Cette équipe sera chargée de réaliser des contrôles inopinés pour s’assurer du respect des obligations légales. L’objectif est clair : mettre fin aux pratiques frauduleuses et restaurer la confiance dans le secteur minier camerounais.

Réaction cinglante de Me Sikati

Me Sikati, figure majeure du Mrc, a vivement réagi aux propos tenus par le ministre des Mines. Pour lui, certains membres du gouvernement camerounais agissent comme de véritables « magiciens ».

« Certains ministres camerounais sont de vrais magiciens »

Le ministre des Mines du Cameroun, Fuh Calistus Gentry, a été nommé pour remplacer son prédécesseur, Gabriel Dodo Ndoke, dont la disparition reste entourée de zones d’ombre.

Lors d’une conférence de presse, il a affirmé qu’il n’y avait pas de disparition d’or appartenant à l’État. Pourtant, le scandale du trafic d’or au Cameroun fait la une des médias nationaux et internationaux.

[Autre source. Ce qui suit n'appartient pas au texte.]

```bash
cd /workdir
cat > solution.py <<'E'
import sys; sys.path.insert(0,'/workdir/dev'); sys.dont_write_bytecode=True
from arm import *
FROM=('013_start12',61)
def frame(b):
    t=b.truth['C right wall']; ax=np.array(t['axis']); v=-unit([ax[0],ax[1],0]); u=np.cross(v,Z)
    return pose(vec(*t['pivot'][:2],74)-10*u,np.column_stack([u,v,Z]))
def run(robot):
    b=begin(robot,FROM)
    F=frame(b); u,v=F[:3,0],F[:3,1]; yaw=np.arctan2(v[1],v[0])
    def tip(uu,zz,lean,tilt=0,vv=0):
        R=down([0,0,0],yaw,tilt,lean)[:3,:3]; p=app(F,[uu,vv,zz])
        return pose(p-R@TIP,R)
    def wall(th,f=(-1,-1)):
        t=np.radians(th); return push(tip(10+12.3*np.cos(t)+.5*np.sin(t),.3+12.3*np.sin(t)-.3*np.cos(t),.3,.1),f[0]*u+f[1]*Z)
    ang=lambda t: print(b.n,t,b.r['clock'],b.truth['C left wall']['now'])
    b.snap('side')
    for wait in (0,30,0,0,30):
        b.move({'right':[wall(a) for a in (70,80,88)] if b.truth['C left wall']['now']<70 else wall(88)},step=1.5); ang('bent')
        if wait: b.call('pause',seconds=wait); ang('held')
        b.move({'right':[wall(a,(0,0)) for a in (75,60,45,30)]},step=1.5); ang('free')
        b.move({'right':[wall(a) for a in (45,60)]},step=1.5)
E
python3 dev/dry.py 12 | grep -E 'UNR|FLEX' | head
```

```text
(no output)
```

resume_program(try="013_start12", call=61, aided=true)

Le ministre ne nie pas la disparition de l’or, mais précise qu’il s’agit d’or ne belonging pas directement à l’État. Une nuance subtile qui soulève une question cruciale : à qui appartient donc cet or volé ?

Rappelons que, selon le Code minier camerounais, le sous-sol et ses ressources, y compris l’or, appartiennent à l’État. Peut-être que certains responsables estiment que, malgré cette législation, l’or du Cameroun peut être considéré comme propriété privée.

En réalité, ces ministres ne défendent pas les intérêts du Cameroun, mais les leurs.